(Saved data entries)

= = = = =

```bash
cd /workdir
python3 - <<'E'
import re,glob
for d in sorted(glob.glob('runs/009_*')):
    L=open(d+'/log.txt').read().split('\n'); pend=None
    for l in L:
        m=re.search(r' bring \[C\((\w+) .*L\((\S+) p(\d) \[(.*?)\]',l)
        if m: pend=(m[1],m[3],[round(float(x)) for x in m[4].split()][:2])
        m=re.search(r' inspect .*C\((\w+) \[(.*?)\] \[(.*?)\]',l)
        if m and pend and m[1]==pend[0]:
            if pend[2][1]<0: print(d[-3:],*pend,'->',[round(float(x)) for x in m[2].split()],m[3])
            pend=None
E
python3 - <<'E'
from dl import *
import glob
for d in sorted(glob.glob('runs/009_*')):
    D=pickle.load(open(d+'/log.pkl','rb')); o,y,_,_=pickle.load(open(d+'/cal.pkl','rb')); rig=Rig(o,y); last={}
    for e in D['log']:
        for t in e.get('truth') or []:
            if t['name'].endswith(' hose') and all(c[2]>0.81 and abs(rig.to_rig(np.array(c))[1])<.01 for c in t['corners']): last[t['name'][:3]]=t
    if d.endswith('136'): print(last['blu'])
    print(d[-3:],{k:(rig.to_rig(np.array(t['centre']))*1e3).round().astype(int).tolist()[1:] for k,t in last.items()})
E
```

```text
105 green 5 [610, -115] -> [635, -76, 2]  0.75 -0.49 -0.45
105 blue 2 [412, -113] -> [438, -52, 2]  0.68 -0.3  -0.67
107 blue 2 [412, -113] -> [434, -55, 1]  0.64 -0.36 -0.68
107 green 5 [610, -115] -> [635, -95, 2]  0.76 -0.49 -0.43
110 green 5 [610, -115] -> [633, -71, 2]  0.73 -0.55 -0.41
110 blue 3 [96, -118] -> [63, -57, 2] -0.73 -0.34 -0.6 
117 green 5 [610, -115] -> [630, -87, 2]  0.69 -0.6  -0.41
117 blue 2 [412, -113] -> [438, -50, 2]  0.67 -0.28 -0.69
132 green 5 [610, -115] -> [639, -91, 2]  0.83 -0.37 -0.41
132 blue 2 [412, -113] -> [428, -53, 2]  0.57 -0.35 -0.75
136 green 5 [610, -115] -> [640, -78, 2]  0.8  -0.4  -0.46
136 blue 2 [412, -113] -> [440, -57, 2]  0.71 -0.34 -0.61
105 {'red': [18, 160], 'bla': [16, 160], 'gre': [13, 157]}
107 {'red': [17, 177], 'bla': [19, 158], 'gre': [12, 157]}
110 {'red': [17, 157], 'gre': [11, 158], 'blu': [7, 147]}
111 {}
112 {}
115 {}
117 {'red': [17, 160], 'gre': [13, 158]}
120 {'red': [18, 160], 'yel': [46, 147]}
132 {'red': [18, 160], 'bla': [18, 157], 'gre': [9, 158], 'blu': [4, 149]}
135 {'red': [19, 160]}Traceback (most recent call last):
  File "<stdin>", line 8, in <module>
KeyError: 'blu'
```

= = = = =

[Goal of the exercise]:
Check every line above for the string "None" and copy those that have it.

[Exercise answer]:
    L=open(d+'/log.txt').read().split('\n'); pend=None
            pend=None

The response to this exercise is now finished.